J’inaugurais une nouvelle procédure que j’avais imaginée pour le façonnage d’un pâté aux prunes.
Jusqu’à présent j’utilisais un cercle en inox. Mais il était impossible de le retirer pour la finition au moment crucial où l’on constitue le joint entre le disque de pâte supportant les prunes et le second disque qui les recouvre, car sinon le bourrelet de la soudure empêchait de le remettre en place. Autant dire que le résultat de la manip pendant que le haut de la feuille d’inox me gênait dans l’action du bout des doigts de mes paluches déjà pas si agiles que ça ne me donnait qu’une satisfaction toute relative.
Ma solution : le moule à charnière.
Aussi étais-je tout content, après avoir déposé ma pâte brisée au fond d'un tel moule et l’avoir garnie de belles reines-Claude (orthographe de Flaubert…) de la replier sur le dessus avant de trancher l’excédent suivant un cercle un peu plus petit que le diamètre du moule, puis d’écarter le bord du moule en basculant le petit levier : j’avais ainsi libéré l’espace pour pincer à l’aise !
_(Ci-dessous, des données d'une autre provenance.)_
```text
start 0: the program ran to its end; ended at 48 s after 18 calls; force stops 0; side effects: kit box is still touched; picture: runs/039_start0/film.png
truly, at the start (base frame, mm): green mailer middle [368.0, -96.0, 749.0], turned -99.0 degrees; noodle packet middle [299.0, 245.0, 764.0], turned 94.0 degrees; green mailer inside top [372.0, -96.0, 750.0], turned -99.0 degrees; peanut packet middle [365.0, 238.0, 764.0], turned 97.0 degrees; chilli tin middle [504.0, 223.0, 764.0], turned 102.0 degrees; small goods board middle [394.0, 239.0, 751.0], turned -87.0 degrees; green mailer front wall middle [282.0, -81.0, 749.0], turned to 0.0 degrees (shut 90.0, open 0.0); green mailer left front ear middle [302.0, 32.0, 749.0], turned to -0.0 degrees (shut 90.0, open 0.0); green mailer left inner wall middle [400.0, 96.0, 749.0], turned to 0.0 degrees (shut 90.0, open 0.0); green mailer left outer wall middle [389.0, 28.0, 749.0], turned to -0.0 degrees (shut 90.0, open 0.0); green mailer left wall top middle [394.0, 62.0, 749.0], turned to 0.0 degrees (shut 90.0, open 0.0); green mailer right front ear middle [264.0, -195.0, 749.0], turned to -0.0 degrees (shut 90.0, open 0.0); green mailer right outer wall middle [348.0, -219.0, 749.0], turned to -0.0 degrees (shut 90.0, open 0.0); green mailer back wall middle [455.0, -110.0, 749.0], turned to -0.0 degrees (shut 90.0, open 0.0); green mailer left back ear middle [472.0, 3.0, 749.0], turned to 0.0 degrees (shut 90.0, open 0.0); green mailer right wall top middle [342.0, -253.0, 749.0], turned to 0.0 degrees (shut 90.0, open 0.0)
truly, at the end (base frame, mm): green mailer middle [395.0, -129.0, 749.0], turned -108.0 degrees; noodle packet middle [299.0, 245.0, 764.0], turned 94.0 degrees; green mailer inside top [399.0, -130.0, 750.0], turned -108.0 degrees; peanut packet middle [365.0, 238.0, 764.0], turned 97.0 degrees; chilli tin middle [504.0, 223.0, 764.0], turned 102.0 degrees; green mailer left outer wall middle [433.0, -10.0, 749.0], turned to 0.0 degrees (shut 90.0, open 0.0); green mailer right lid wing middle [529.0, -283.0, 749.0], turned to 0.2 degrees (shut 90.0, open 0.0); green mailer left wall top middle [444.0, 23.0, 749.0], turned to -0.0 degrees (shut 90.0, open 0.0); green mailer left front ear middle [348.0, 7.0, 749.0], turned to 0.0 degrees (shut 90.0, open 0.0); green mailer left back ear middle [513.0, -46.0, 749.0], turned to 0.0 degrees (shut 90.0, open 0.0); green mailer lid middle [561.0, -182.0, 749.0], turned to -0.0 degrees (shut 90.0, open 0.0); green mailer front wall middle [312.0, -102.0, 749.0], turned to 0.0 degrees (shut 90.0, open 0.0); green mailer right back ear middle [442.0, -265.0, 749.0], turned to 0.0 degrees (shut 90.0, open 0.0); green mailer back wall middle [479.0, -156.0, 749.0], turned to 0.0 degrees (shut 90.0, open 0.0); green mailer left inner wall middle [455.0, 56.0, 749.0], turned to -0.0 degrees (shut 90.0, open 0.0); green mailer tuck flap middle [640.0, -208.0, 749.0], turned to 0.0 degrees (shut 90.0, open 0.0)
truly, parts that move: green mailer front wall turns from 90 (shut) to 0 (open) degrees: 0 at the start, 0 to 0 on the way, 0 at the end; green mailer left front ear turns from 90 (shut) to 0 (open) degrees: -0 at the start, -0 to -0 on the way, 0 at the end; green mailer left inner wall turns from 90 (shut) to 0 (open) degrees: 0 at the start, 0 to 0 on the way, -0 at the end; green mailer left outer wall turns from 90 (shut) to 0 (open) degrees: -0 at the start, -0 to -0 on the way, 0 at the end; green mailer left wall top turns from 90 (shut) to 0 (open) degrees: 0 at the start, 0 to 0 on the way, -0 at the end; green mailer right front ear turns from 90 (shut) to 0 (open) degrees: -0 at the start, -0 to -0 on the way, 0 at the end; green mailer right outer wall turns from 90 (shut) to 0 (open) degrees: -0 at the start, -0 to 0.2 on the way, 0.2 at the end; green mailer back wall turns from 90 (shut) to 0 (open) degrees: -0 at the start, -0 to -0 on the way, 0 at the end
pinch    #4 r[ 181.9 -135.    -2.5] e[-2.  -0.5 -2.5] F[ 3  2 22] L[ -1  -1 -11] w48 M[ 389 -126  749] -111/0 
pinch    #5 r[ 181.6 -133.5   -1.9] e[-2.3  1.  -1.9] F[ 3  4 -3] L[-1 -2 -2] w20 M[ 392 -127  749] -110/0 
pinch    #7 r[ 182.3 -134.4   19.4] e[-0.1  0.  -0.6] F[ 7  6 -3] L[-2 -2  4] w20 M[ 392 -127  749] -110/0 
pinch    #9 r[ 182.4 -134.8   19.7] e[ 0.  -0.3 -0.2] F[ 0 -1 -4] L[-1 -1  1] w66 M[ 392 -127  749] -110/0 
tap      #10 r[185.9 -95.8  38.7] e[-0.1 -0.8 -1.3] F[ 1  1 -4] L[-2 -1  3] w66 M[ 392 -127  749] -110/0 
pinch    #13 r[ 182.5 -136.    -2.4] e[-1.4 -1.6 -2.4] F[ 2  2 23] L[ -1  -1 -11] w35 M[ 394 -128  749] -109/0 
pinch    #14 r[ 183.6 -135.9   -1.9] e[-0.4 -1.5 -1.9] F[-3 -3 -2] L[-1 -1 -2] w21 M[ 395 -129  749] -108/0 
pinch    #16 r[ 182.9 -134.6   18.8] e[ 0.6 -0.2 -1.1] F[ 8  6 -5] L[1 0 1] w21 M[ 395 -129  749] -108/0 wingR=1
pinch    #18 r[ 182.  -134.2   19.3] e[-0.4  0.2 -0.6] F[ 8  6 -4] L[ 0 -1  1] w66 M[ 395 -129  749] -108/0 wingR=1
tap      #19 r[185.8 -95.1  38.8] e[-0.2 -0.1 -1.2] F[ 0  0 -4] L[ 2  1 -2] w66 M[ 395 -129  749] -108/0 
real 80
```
Bon, c’est terminé, ce n’est pas parfait, mais au moins je n’aurai pas ce trottoir pavé de bonnes intentions mais trop brut de coffrage qui cerne de malheureuses reines qui n’en demandaient pas tant…
Je referme l’entourage du moule à manqué qui vient prendre le pâté dans son étau.
Un coup de pinceau de jaune d’œuf battu avec de l’eau, une petite incision en croix pour faire cheminée, et je vais pouvoir enfourner.
Enfer et damnation !!! Je me rends compte subitement que j’ai oublié de saupoudrer de sucre les reine-claudes (orthographe de Colette…). Heureusement, tout n’est pas perdu, petite incision deviendra grande. J’obtiens une fenêtre carrée en soulevant les pans, par laquelle j’introduis le sucre en poudre. Et comme le pâté est dans un moule, je peux incliner dans tous les sens afin de disperser les grains vers le bord - avantage collatéral de ma méthode…
Une quarantaine de minutes plus tard, le pâté sort du four.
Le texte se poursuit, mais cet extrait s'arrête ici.